Parallèlement à l'aggravation de la menace de telles catastrophes « naturelles » – « naturelles » uniquement dans le sens où la nature est transformée en un catalogue d'horreurs par le capitalisme – on constate l'affaiblissement de la capacité de la société capitaliste moderne à résister à de telles catastrophes et à remédier à leurs pires conséquences.

Ce système social et économique est présidé par les deux partis capitalistes.

Comme Helene a frappé seulement cinq semaines avant l'élection présidentielle, les candidats démocrates et républicains ont rapidement proclamé leur compassion pour les victimes et promis des aides fédérales et nationales. L'ex-président républicain fasciste Donald Trump s'est rendu lundi à Valdosta, en Géorgie, pour assister à la distribution de matériel de secours par une église fondamentaliste. Il a réussi à éviter les scènes dégradantes qui avaient accompagné sa visite à Porto Rico après l'ouragan Maria, où on l'a vu lancer des rouleaux de papier de toilette à des survivants en colère de cette tempête.

La démocrate Kamala Harris est rentrée précipitamment à Washington pour une séance de photo au siège de la FEMA, écourtant un voyage de collecte de fonds en Californie qui devait lui permettre de récolter plus de 60 millions de dollars pour sa campagne, principalement auprès de magnats de la Silicon Valley et de financiers de San Francisco. La Maison-Blanche a annoncé que le président Biden se rendrait en Caroline du Nord mercredi, même si cette visite se limitera apparemment à un entretien avec le gouverneur à Raleigh, la capitale de l'État, suivi d'un survol en hélicoptère de la région dévastée d'Asheville.

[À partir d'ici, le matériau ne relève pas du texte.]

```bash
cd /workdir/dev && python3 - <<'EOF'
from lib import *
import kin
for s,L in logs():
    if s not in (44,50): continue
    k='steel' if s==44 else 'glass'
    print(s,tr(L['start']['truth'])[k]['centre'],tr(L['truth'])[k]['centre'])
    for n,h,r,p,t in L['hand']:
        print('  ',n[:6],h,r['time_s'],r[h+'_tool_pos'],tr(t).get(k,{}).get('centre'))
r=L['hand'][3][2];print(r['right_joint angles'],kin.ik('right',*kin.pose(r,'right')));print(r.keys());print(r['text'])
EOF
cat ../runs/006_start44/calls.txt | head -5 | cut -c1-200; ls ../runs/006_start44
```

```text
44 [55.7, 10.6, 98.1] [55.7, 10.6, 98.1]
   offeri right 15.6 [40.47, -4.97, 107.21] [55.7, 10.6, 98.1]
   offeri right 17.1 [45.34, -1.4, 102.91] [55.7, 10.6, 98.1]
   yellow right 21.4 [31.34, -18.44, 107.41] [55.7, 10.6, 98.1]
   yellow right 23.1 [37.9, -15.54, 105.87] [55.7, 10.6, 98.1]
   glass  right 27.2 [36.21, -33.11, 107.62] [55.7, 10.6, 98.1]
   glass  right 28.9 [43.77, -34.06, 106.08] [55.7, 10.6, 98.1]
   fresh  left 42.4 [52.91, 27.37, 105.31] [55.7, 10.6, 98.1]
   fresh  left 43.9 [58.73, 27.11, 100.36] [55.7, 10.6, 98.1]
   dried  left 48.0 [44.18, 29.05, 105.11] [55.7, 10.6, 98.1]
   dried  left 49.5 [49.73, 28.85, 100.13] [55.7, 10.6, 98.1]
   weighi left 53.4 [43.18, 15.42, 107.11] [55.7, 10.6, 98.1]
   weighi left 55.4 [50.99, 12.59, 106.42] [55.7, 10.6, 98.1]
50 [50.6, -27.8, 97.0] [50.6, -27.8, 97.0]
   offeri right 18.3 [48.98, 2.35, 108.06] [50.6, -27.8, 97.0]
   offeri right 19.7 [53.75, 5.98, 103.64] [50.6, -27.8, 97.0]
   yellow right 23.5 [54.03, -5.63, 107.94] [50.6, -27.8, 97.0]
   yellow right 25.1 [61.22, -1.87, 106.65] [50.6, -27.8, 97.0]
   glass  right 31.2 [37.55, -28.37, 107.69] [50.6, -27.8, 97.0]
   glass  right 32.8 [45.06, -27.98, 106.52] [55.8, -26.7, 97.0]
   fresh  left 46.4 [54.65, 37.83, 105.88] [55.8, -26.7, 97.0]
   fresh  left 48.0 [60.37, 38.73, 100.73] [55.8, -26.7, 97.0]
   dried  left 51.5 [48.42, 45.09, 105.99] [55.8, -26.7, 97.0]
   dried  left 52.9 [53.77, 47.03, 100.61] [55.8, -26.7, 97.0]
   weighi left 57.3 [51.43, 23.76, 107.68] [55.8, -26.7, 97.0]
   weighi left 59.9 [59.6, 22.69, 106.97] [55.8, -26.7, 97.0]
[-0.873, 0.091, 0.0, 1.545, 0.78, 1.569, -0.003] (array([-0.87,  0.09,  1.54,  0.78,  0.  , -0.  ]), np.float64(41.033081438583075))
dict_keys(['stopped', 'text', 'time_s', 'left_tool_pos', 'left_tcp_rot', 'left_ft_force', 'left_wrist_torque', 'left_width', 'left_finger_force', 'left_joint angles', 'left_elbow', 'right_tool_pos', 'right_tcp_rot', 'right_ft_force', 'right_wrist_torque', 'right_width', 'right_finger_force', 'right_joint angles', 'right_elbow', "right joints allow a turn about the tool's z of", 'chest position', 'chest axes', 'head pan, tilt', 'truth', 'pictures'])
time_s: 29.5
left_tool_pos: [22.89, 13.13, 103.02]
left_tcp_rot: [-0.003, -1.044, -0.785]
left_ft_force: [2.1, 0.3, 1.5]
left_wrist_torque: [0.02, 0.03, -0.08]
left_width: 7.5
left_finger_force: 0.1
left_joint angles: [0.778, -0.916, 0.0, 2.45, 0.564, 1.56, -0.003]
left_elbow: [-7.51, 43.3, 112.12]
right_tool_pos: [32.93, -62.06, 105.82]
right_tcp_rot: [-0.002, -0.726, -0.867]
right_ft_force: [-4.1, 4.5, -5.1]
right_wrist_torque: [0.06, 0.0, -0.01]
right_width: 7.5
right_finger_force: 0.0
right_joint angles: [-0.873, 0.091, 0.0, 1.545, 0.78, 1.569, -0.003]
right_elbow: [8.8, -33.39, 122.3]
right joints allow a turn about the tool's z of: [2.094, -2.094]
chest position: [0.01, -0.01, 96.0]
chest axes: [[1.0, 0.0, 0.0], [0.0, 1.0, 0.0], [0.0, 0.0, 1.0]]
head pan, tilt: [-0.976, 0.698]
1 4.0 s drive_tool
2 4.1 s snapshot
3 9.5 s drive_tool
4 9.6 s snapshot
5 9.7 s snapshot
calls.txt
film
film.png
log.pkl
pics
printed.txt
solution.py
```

Comme toujours, ces protestations d'inquiétude, consciencieusement répétées dans les médias, disparaîtront dans le néant dès que les caméras se retireront, tandis que les personnes touchées seront laissées à elles-mêmes, jusqu'à ce que la prochaine catastrophe survienne.

Le candidat à la présidence du Parti de l'égalité socialiste, Joseph Kishore, a publié une déclaration dimanche, appelant à « un programme de plusieurs milliards pour fournir une aide immédiate à tous ceux qui ont été touchés par l'ouragan ». Les travailleurs et les retraités qui ont perdu leurs maisons, leurs véhicules et leurs moyens de subsistance doivent être totalement indemnisés [...] » La déclaration appelle également à « une augmentation massive du financement de la préparation aux catastrophes, de la réparation des infrastructures et des services d'urgence ».

La garantie de ces droits fondamentaux et de ces besoins sociaux est indissociable du développement d'un mouvement de la classe ouvrière contre l'ensemble de l'ordre social et économique. Le capitalisme mène l'humanité à la destruction sociale, politique et écologique. La solution est la mobilisation de la force politique de la classe ouvrière mondiale dans la construction d'un mouvement mondial pour le socialisme.